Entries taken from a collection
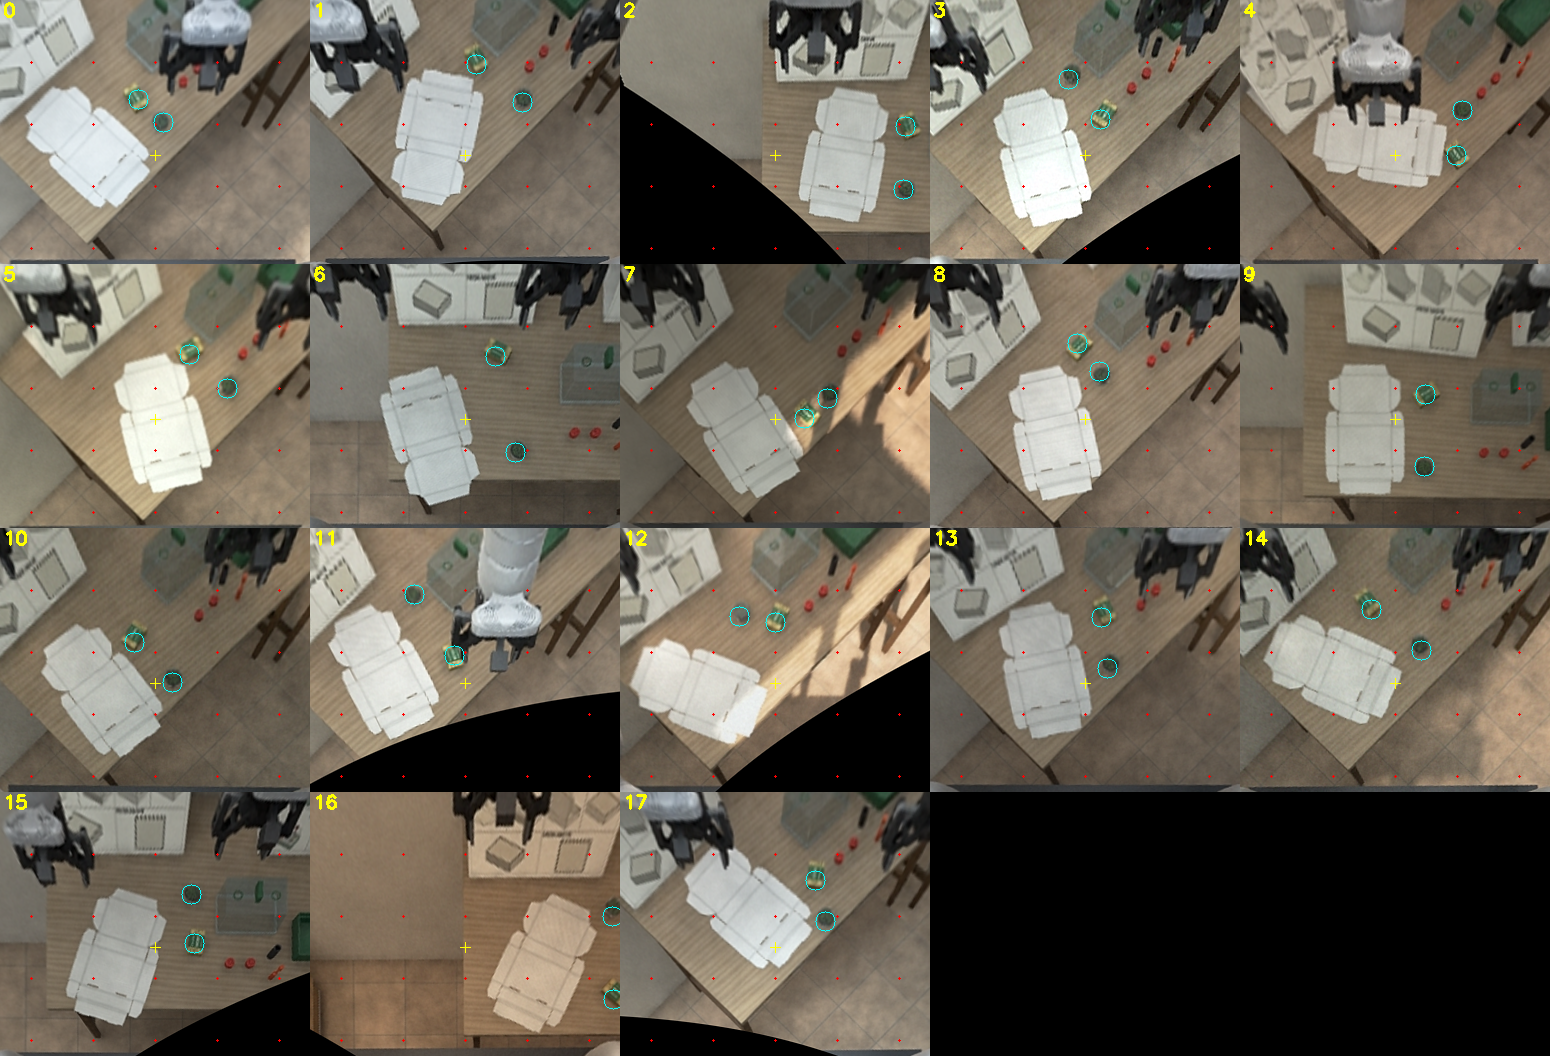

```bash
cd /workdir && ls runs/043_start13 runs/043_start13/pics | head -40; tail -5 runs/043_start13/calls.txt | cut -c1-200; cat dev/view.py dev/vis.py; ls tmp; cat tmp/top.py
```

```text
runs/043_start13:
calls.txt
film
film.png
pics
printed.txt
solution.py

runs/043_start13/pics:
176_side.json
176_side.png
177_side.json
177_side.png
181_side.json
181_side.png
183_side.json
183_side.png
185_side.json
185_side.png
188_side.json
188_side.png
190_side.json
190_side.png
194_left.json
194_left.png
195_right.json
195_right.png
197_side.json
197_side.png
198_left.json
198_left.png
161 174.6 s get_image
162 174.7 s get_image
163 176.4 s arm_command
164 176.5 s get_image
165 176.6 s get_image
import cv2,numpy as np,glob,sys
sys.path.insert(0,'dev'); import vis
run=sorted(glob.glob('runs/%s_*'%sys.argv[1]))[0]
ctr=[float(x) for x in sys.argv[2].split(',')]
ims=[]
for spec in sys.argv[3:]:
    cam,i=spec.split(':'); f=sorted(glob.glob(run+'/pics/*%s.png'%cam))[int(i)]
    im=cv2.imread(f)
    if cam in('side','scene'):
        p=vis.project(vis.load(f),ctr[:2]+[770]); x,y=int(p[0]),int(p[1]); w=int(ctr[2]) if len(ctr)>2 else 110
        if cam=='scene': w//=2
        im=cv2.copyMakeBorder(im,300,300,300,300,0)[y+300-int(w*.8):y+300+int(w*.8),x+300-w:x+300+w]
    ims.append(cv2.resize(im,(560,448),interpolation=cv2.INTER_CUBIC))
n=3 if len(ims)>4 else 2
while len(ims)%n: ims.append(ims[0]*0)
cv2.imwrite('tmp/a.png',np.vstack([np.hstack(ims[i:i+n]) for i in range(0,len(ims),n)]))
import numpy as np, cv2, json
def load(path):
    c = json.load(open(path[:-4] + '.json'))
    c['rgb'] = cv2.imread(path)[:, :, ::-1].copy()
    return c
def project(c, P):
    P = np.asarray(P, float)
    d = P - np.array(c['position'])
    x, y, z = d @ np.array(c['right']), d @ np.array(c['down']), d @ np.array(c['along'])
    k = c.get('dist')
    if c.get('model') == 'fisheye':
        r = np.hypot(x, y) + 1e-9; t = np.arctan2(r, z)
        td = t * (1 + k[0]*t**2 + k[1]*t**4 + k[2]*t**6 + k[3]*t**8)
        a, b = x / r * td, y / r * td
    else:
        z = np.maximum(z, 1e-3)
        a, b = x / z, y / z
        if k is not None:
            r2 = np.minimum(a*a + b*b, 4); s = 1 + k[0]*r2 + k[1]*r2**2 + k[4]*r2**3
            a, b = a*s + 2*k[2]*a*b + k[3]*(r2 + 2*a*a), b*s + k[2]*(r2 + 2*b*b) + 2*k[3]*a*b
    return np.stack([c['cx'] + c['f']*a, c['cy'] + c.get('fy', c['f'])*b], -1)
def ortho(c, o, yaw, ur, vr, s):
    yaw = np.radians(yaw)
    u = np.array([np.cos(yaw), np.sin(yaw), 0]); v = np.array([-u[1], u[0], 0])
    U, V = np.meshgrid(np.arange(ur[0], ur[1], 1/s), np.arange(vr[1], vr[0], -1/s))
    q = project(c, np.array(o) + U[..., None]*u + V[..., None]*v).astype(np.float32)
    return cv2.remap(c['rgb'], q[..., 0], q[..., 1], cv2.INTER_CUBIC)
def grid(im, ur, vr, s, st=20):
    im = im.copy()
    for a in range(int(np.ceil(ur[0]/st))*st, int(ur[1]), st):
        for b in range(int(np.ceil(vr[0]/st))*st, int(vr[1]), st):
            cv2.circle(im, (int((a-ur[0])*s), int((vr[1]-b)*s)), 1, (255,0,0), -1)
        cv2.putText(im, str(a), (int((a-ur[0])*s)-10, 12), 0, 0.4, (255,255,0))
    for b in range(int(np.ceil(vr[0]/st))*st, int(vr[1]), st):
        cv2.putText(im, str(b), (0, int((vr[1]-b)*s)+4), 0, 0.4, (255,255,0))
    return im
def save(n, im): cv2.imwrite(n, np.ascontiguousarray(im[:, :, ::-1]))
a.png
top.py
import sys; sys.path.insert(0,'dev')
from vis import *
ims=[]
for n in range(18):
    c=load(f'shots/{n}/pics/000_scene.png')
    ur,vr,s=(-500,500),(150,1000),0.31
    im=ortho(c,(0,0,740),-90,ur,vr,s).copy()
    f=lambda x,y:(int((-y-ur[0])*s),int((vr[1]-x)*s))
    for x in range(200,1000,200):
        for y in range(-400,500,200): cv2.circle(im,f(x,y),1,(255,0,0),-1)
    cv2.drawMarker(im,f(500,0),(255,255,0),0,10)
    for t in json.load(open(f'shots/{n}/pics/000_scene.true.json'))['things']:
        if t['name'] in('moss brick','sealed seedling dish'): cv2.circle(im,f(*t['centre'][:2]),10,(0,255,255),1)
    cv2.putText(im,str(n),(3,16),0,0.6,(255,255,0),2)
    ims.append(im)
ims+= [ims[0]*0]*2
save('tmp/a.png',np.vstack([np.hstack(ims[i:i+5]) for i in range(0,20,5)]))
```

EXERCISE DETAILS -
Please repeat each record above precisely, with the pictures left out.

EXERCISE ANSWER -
```bash
cd /workdir && ls runs/043_start13 runs/043_start13/pics | head -40; tail -5 runs/043_start13/calls.txt | cut -c1-200; cat dev/view.py dev/vis.py; ls tmp; cat tmp/top.py
```

```text
runs/043_start13:
calls.txt
film
film.png
pics
printed.txt
solution.py

runs/043_start13/pics:
176_side.json
176_side.png
177_side.json
177_side.png
181_side.json
181_side.png
183_side.json
183_side.png
185_side.json
185_side.png
188_side.json
188_side.png
190_side.json
190_side.png
194_left.json
194_left.png
195_right.json
195_right.png
197_side.json
197_side.png
198_left.json
198_left.png
161 174.6 s get_image
162 174.7 s get_image
163 176.4 s arm_command
164 176.5 s get_image
165 176.6 s get_image
import cv2,numpy as np,glob,sys
sys.path.insert(0,'dev'); import vis
run=sorted(glob.glob('runs/%s_*'%sys.argv[1]))[0]
ctr=[float(x) for x in sys.argv[2].split(',')]
ims=[]
for spec in sys.argv[3:]:
    cam,i=spec.split(':'); f=sorted(glob.glob(run+'/pics/*%s.png'%cam))[int(i)]
    im=cv2.imread(f)
    if cam in('side','scene'):
        p=vis.project(vis.load(f),ctr[:2]+[770]); x,y=int(p[0]),int(p[1]); w=int(ctr[2]) if len(ctr)>2 else 110
        if cam=='scene': w//=2
        im=cv2.copyMakeBorder(im,300,300,300,300,0)[y+300-int(w*.8):y+300+int(w*.8),x+300-w:x+300+w]
    ims.append(cv2.resize(im,(560,448),interpolation=cv2.INTER_CUBIC))
n=3 if len(ims)>4 else 2
while len(ims)%n: ims.append(ims[0]*0)
cv2.imwrite('tmp/a.png',np.vstack([np.hstack(ims[i:i+n]) for i in range(0,len(ims),n)]))
import numpy as np, cv2, json
def load(path):
    c = json.load(open(path[:-4] + '.json'))
    c['rgb'] = cv2.imread(path)[:, :, ::-1].copy()
    return c
def project(c, P):
    P = np.asarray(P, float)
    d = P - np.array(c['position'])
    x, y, z = d @ np.array(c['right']), d @ np.array(c['down']), d @ np.array(c['along'])
    k = c.get('dist')
    if c.get('model') == 'fisheye':
        r = np.hypot(x, y) + 1e-9; t = np.arctan2(r, z)
        td = t * (1 + k[0]*t**2 + k[1]*t**4 + k[2]*t**6 + k[3]*t**8)
        a, b = x / r * td, y / r * td
    else:
        z = np.maximum(z, 1e-3)
        a, b = x / z, y / z
        if k is not None:
            r2 = np.minimum(a*a + b*b, 4); s = 1 + k[0]*r2 + k[1]*r2**2 + k[4]*r2**3
            a, b = a*s + 2*k[2]*a*b + k[3]*(r2 + 2*a*a), b*s + k[2]*(r2 + 2*b*b) + 2*k[3]*a*b
    return np.stack([c['cx'] + c['f']*a, c['cy'] + c.get('fy', c['f'])*b], -1)
def ortho(c, o, yaw, ur, vr, s):
    yaw = np.radians(yaw)
    u = np.array([np.cos(yaw), np.sin(yaw), 0]); v = np.array([-u[1], u[0], 0])
    U, V = np.meshgrid(np.arange(ur[0], ur[1], 1/s), np.arange(vr[1], vr[0], -1/s))
    q = project(c, np.array(o) + U[..., None]*u + V[..., None]*v).astype(np.float32)
    return cv2.remap(c['rgb'], q[..., 0], q[..., 1], cv2.INTER_CUBIC)
def grid(im, ur, vr, s, st=20):
    im = im.copy()
    for a in range(int(np.ceil(ur[0]/st))*st, int(ur[1]), st):
        for b in range(int(np.ceil(vr[0]/st))*st, int(vr[1]), st):
            cv2.circle(im, (int((a-ur[0])*s), int((vr[1]-b)*s)), 1, (255,0,0), -1)
        cv2.putText(im, str(a), (int((a-ur[0])*s)-10, 12), 0, 0.4, (255,255,0))
    for b in range(int(np.ceil(vr[0]/st))*st, int(vr[1]), st):
        cv2.putText(im, str(b), (0, int((vr[1]-b)*s)+4), 0, 0.4, (255,255,0))
    return im
def save(n, im): cv2.imwrite(n, np.ascontiguousarray(im[:, :, ::-1]))
a.png
top.py
import sys; sys.path.insert(0,'dev')
from vis import *
ims=[]
for n in range(18):
    c=load(f'shots/{n}/pics/000_scene.png')
    ur,vr,s=(-500,500),(150,1000),0.31
    im=ortho(c,(0,0,740),-90,ur,vr,s).copy()
    f=lambda x,y:(int((-y-ur[0])*s),int((vr[1]-x)*s))
    for x in range(200,1000,200):
        for y in range(-400,500,200): cv2.circle(im,f(x,y),1,(255,0,0),-1)
    cv2.drawMarker(im,f(500,0),(255,255,0),0,10)
    for t in json.load(open(f'shots/{n}/pics/000_scene.true.json'))['things']:
        if t['name'] in('moss brick','sealed seedling dish'): cv2.circle(im,f(*t['centre'][:2]),10,(0,255,255),1)
    cv2.putText(im,str(n),(3,16),0,0.6,(255,255,0),2)
    ims.append(im)
ims+= [ims[0]*0]*2
save('tmp/a.png',np.vstack([np.hstack(ims[i:i+5]) for i in range(0,20,5)]))
```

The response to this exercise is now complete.